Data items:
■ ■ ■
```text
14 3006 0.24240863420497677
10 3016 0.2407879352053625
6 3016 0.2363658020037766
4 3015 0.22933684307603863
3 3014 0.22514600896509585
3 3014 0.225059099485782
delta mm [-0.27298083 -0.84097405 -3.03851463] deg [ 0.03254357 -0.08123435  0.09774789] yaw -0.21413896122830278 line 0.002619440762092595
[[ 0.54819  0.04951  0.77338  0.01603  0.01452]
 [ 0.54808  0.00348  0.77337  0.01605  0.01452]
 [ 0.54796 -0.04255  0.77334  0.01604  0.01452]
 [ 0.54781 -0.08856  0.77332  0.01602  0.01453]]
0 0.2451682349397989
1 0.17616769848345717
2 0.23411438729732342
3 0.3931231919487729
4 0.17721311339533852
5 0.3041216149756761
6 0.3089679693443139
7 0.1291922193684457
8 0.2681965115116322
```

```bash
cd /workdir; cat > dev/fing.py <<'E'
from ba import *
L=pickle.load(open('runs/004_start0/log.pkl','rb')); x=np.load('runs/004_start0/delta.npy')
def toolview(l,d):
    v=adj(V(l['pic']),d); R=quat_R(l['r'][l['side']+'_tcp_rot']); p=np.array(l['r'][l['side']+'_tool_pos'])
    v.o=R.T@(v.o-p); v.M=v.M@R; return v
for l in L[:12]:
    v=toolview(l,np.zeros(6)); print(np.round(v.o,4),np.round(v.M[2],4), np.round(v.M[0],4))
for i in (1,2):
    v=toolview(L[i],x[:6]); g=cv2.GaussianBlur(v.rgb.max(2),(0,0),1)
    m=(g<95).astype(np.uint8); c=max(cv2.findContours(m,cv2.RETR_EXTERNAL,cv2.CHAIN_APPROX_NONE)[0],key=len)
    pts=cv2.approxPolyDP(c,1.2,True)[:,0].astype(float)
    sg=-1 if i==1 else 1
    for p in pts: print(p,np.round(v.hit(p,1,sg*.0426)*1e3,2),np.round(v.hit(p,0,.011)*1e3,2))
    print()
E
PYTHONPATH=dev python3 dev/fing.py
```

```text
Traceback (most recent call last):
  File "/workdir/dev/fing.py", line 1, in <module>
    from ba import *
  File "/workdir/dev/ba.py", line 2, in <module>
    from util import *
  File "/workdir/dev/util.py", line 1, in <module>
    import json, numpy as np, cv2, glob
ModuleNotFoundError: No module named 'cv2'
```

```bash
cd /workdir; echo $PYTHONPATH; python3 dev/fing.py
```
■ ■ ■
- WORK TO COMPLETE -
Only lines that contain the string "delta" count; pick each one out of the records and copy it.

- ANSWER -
delta mm [-0.27298083 -0.84097405 -3.03851463] deg [ 0.03254357 -0.08123435  0.09774789] yaw -0.21413896122830278 line 0.002619440762092595
L=pickle.load(open('runs/004_start0/log.pkl','rb')); x=np.load('runs/004_start0/delta.npy')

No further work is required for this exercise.